You heard me the other day read statements that my Democratic 
colleagues have made. But when President Trump actually made that 
happen, now they say: How dare he do this. This is TDS, Trump 
derangement syndrome, at its obvious worst.
  I firmly believe the operation in Venezuela was a good thing. I 
understand that some of my colleagues disagree with me, but that does 
not give this body the right to block the Commander in Chief's article 
II authority and defy every law of gravity and try to stop something 
that isn't happening.
  I yield the floor to my friend from Virginia.
  The PRESIDING OFFICER. The Senator from Virginia.
  Mr. KAINE. Mr. President, in a moment, I will make the motion that my 
colleague from Idaho mentioned, the motion to proceed to Calendar No. 
298, but I do want to just address the points that he made very 
briefly.
  My colleague from Idaho had said there is no current use of U.S. 
hostilities in Venezuela, and he has also said that the military 
operation Absolute Resolve is over. That is what he has just told this 
body. And he has said, because of those two facts, he is making the 
motion that we will hear in a moment, the inquiry.
  I just want to refer my colleagues to the letter exchange between 
Senator Risch and Secretary Rubio because that is not what the letters 
say. The letters do not say what has been represented by my colleague.

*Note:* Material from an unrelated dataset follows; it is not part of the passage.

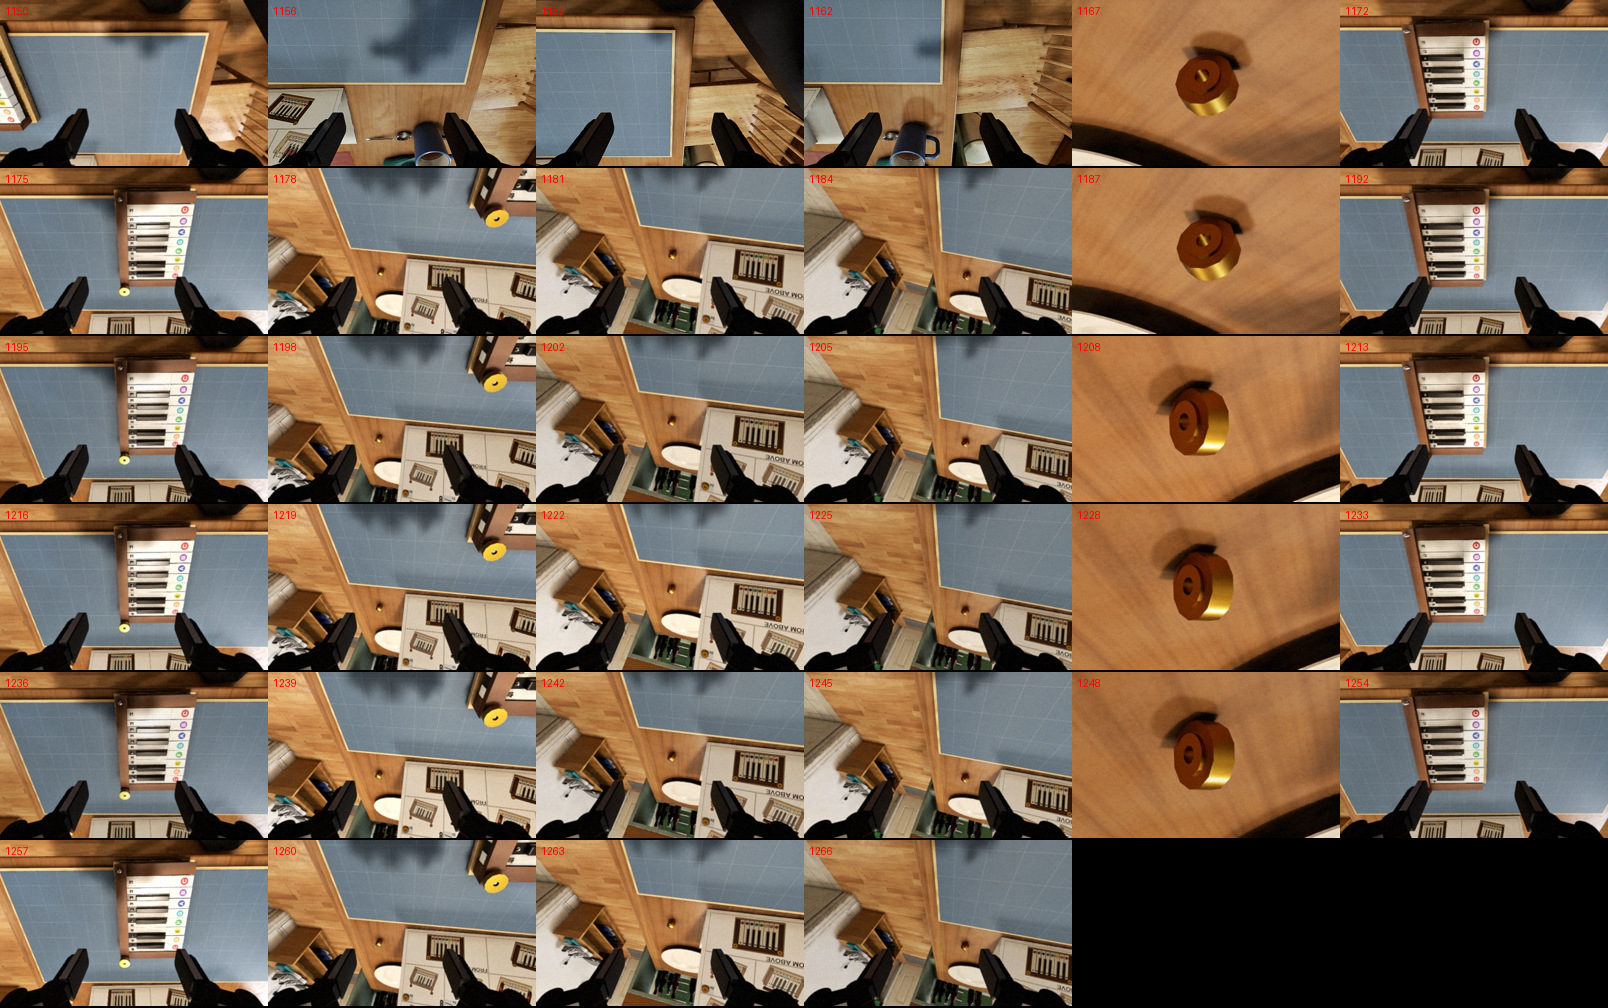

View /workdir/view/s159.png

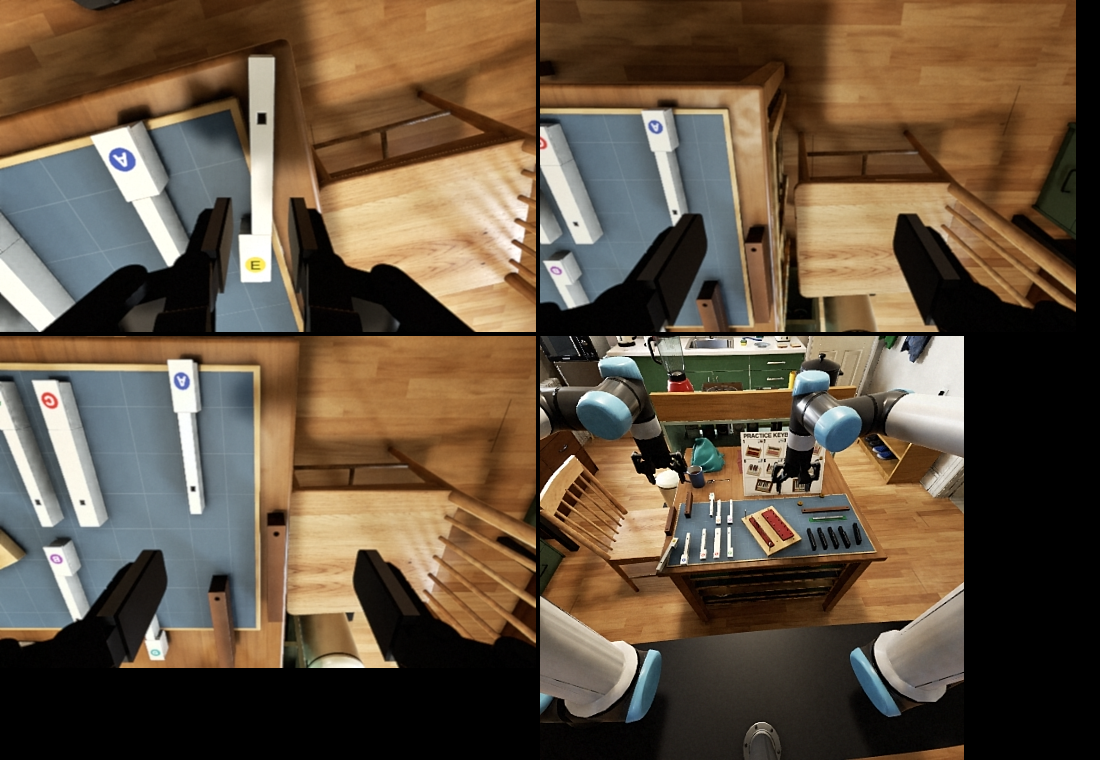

  Let me read what Senator Risch asked the President, and then let me 
read Senator Rubio's response.
  Senator Risch said: I respectfully request that you provide Congress 
with an official correspondence confirming that Operation Absolute 
Resolve has ended and that U.S. military personnel are no longer 
involved in hostilities in Venezuela.
  Those were the two questions posed to the President.
  Let me read you Senator Rubio's answer. He did not confirm in his 
answer that Operation Absolute Resolve has ended. The letter does not 
mention Operation Absolute Resolve because it hasn't ended. The 
President himself has said that he is holding out the possibility of 
doing the exact same thing that he did to President Maduro to other 
Venezuelan officials who have been indicted by the United States, and 
that is why Secretary Rubio, in the letter, could not give an 
affirmative answer to Senator Risch's question. Operation Absolute 
Resolve has not ended.
  There was a second question Senator Risch asked: Confirm that U.S. 
military personnel are no longer involved in hostilities in Venezuela.
  Secretary Rubio wouldn't confirm that either. All Secretary Rubio 
says is: There are currently no U.S. Armed Forces in Venezuela.
  What about the boat strikes? What about the naval blockade? What 
about the naval seizure of Venezuelan oil? Those are all hostilities 
under domestic and international law. They are all hostilities. And 
that is why Secretary Rubio, I think, being intellectually honest, 
refused to give an affirmative answer to my colleague's question. He 
said there are no troops currently in Venezuela, but he would not say 
that the U.S. military is not involved in hostilities.
  So even on this record, with my colleague posing two questions to the 
administration--tell us the operation is over; tell us the United 
States is not involved in hostilities--the administration would do 
neither. And for that reason, I ask that we proceed on the path we are 
on to have this debate finally before the American public.